Monday, 18 November 2013

Onion and Pepper Pickle

When it gets to this time of year I love preparing pickles, jams and chutneys for my homemade Christmas hampers that we give as gifts.
Yesterday I decided to look what I had got plenty of in the fridge and use to make a new pickle to go into them this year.
I found that I had plenty of onions, both red and white, and peppers.
So there it was, my basis for a lovely pickle!
I love how onions and peppers go so well together.
They go together perfectly and create a real sweet but tangy flavour to the pickle.

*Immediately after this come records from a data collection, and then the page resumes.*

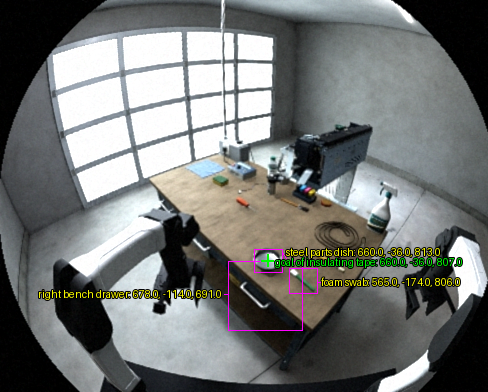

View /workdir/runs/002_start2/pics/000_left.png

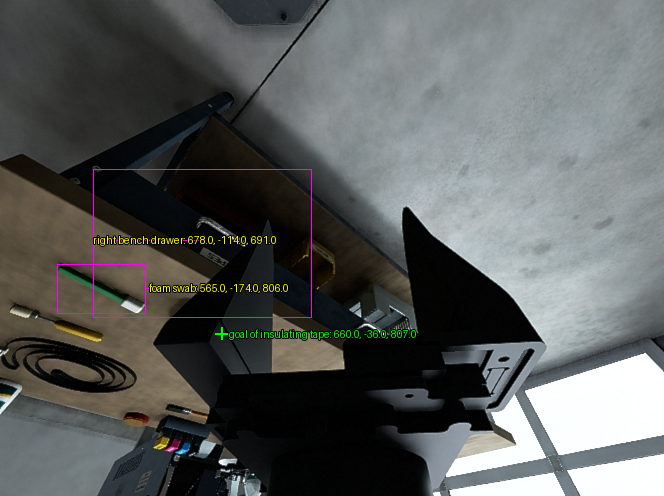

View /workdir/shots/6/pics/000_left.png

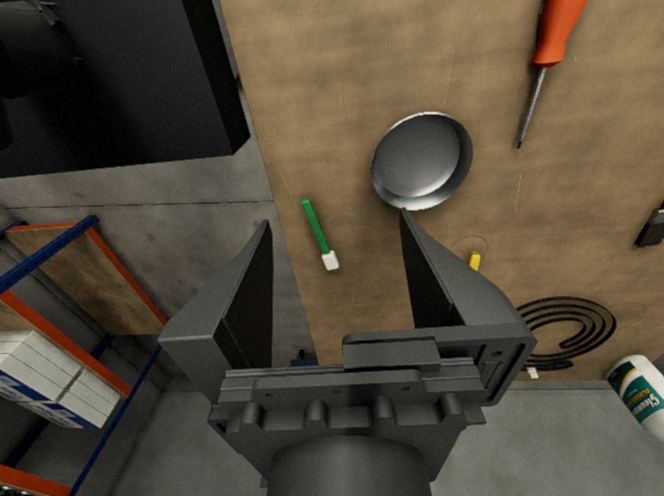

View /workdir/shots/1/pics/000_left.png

Here is what I came up with...
Onion and Pepper Pickle
3tbsp olive oil
1.5kg of red, yellow, green peppers, red onions and white onions
250g light muscovado sugar
350ml red wine vinegar
250g raisins
2tspn English mustard powder
1tspn paprika
1/2 tspn salt
1/2 tspn black pepper
1 - Chop all of the vegetables
2 - Place the olive oil in a large pan a heat
3 - Once hot add the vegetables and cook on a medium heat for 5 - 10 minutes
4 - Add the muscovado sugar and raisins. Heat for about 10 minutes stirring at regular intervals to prevent the sugar from sticking and over cooking
5 - Add the red wine vinegar, turn up the heat and bring to the boil
6 - Reduce to a medium heat once it has reached boiling point and leave uncovered to simmer
7 - Once the liquid has reduced and you can create a channel through the middle when dragging a wooden spoon through the centre of the pan your pickle is ready to pot
8 - Take your hot, sterilised jars with wax seal lids, fill with the pickle and place the lids on tightly as the jars and pickle cools the centre of the lid will drop sealing the jar
9 - Store the jars at room temperature whilst sealed and can be kept for up to 3 months. Once opened store in the fridge
It is so easy to use and can be altered to your taste. I find that pickling is a great way to use up any extra vegetables that may be left over in the fridge and certainly reduces food waste!
I was unable to resist having some of this tangy pickle and have opened a jar today to have with my lunch. It was delicious with some mature cheddar cheese and grilled spelt bread, but will also go well with meat or any other way that you wish!